Polder Den Duyl een apart geval
Tussen Dussen en Almkerk, in het centrum van het Land van Heusden en Altena, bevindt zich een grote kom, bestaande uit zware klei op veen. Het maaiveld daalt hier tot 0,8 m onder NAP, dat is 1,5 m lager dan de stroomruggen ten noorden en ten zuiden van deze kom. De kom was vanouds verdeeld over de aanliggende dorpen: Emmikhoven, Waardhuizen, Giessen, Andel, Veen, Babylonienbroek en Hill.
Het grootste deel ervan vormde tot aan de ruilverkaveling de polder 'Den Duyl'. In sommige winters liep deze polder door regen en kwelwater langzaam vol. De drie watermolens hadden dan geruime tijd nodig om de polder van bijna duizend hectare weer droog te krijgen. Den Duyl was dan ook vrijwel onbewoond.
De dijk uit 1461 van Werkendam naar Dussen sloot enkele stroomgaten af, waaronder het Wielensteinse gat en het Doornse gat ten noorden van Almkerk. Ook bij Dussen moet een stroomgat hebben gelegen. Dat blijkt uit de aanwezigheid van getij-afzettingen. Uit de begrenzing van deze afzetting tegen de Mosterddijk van 1450 blijkt dat de vloedstroom vanuit het Hollands Diep hier pas na 1450 was doorgedrongen en dus niet lang kon hebben gefunctioneerd. Merkwaardig is dat de afzetting op de bovenrand van de kom ligt, het diepe deel van de grote kom ten zuidoosten van Almkerk bleef er vrij van. In dit diepe deel lag een dunne laag humeuze klei aan de oppervlakte.
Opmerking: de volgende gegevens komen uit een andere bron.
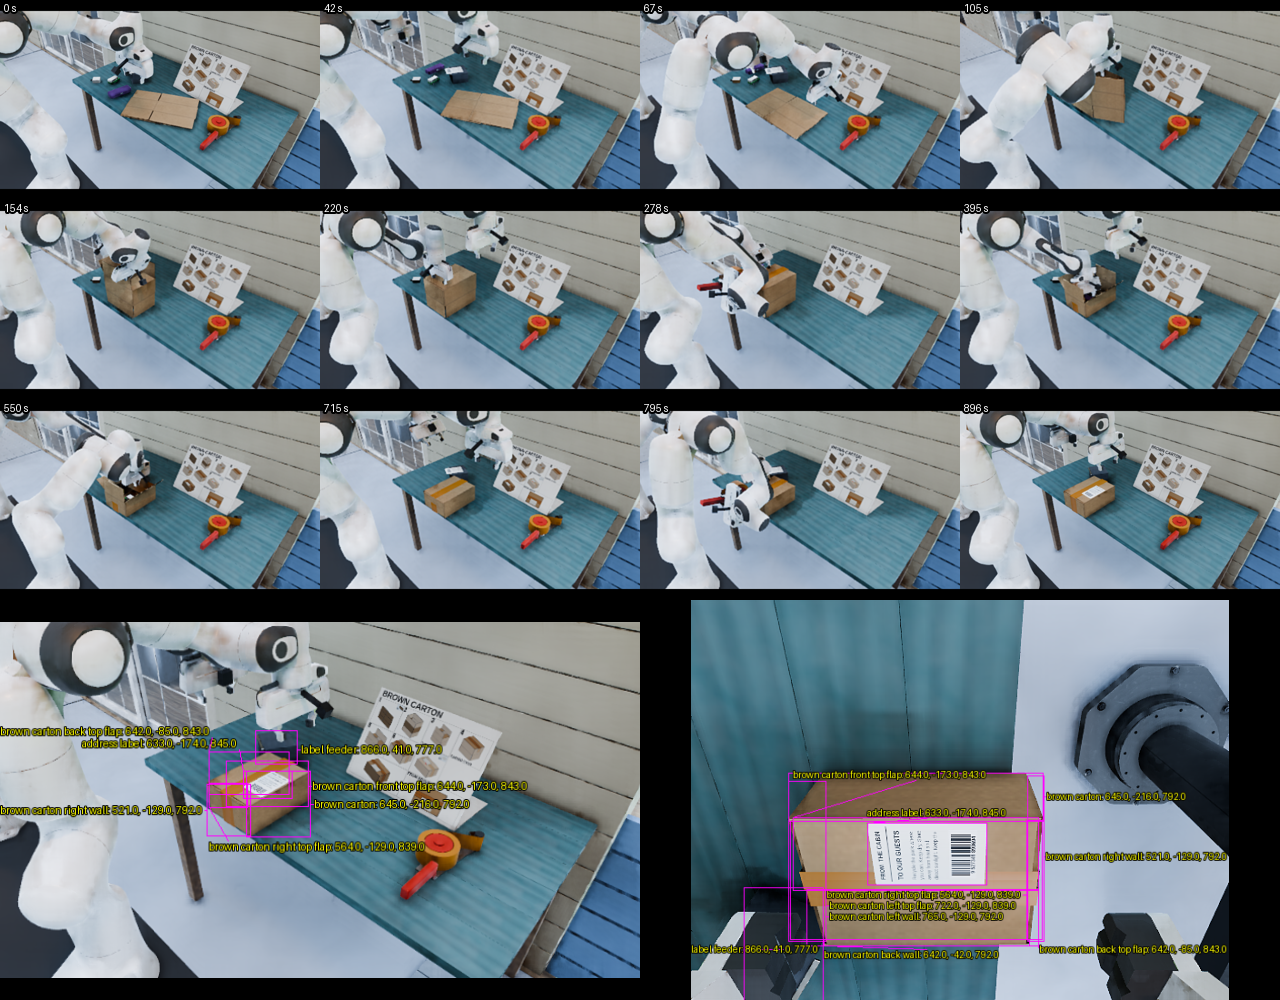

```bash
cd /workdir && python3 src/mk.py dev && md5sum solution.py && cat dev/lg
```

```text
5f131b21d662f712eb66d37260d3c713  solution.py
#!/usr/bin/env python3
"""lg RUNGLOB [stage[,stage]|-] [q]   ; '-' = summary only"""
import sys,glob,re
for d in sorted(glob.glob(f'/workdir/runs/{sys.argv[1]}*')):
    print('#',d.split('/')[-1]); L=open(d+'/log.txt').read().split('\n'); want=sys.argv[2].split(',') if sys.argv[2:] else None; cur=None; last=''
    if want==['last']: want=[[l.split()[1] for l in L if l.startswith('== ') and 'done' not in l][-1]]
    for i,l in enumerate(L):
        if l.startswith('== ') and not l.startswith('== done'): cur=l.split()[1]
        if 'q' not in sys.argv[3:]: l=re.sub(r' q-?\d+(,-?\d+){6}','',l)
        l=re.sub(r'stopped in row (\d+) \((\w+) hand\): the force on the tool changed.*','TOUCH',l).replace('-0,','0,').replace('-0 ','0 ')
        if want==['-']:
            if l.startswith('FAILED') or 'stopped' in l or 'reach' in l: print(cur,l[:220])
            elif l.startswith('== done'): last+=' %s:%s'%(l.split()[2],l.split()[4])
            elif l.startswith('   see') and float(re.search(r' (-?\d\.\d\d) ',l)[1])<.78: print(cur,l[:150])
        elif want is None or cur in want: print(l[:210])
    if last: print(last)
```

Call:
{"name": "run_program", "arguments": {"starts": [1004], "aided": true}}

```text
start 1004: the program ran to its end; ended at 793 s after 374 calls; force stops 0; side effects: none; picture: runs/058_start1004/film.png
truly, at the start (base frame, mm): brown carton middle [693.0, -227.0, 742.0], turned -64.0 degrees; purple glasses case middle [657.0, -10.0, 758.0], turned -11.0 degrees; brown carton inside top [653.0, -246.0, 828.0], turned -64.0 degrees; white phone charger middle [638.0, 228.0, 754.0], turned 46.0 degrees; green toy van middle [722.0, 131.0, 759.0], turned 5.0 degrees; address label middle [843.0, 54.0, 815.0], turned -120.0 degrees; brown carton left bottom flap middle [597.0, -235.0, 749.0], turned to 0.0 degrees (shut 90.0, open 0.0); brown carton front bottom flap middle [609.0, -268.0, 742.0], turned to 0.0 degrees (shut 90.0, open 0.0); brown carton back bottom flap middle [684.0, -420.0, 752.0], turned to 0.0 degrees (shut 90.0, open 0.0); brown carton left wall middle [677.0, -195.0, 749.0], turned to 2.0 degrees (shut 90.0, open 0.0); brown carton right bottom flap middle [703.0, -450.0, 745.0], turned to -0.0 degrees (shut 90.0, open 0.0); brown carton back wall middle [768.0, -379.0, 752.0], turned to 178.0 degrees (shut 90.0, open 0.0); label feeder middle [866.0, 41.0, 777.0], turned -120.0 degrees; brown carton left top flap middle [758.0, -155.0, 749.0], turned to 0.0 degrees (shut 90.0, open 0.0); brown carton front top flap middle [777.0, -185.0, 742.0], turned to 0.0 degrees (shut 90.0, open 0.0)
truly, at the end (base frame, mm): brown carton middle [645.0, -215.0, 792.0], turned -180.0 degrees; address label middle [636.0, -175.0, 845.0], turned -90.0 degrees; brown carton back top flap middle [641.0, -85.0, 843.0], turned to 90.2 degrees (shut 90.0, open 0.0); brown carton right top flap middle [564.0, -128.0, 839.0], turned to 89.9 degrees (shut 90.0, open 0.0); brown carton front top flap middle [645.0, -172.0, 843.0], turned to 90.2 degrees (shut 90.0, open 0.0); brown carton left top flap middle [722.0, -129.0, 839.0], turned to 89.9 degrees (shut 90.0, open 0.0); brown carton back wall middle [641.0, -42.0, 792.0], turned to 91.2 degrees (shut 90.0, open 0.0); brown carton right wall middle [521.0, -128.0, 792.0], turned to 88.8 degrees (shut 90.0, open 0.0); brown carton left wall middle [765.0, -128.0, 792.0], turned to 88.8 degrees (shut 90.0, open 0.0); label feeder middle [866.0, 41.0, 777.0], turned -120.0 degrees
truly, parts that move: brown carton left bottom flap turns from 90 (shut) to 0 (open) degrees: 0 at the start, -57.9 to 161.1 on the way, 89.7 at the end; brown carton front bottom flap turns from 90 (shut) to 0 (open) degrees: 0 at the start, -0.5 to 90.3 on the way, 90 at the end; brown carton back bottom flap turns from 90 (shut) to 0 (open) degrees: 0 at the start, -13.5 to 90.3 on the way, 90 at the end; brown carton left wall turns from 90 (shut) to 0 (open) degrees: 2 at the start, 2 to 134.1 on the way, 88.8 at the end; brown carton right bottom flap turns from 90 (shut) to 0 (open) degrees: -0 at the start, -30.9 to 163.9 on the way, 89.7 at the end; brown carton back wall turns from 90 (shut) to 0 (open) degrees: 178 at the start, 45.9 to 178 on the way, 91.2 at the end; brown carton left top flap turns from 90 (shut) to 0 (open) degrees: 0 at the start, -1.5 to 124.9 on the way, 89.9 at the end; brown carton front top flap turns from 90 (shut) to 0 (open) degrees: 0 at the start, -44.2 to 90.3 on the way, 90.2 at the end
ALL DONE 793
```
Dit afzettingspatroon weerspiegelt de begroeiing zoals die zich na de Sint-Elisabethsvloed moet hebben ontwikkeld. De rand van deze grote kom zal zijn gebruikt voor beweiding zolang het tij niet te hoog was.
We hebben gezien dat Almkerk in deze periode bewoond was. Dat zal ook het geval geweest zijn met de dorpen aan de oost- en zuidzijde, zoals Andel, Eethen en Meeuwen, mogelijk zelfs met Babylonienbroek, waar de oude boerderijen op flinke terpen staan. Het diepe middendeel van de kom moet permanent onder water hebben gestaan. De naam van die polder, Den Duyl, en toponiemen als Bieskade en Bieskamp wijzen op een opgaande begroeiing met moerasplanten. Bij hoge vloed zal het slibhoudende water wel over de graslanden zijn uitgestroomd, maar weinig in de zware begroeiing zijn doorgedrongen. Daar kon zich nog wel wat organisch materiaal afzetten, maar geen estuariumklei.
De overgang van het stroomgat tussen Almkerk en Dussen voorkwam dat Den Duyl zich tot een binnenzee ontwikkelde die een nieuwe bedreiging kon gaan worden voor de omliggende dorpen. Het bleef echter wel een uitgestrekte laagte die niet als een volwaardig landbouwgebied kon worden gezien. Men oogstte er wat hooi en liet er jonge runderen en paarden grazen. De biezen en lisdodden maakten plaats voor eendenkooien. In de loop der tijd moeten er wel zo'n twintig eendenkooien zijn aangelegd, die enige tijd werden geëxploiteerd en vervolgens weer verlaten. De sporen daarvan zijn op oudere kaarten nog terug te vinden. Voor vogels was het een eldorado, voor mensen een onherbergzaam oord.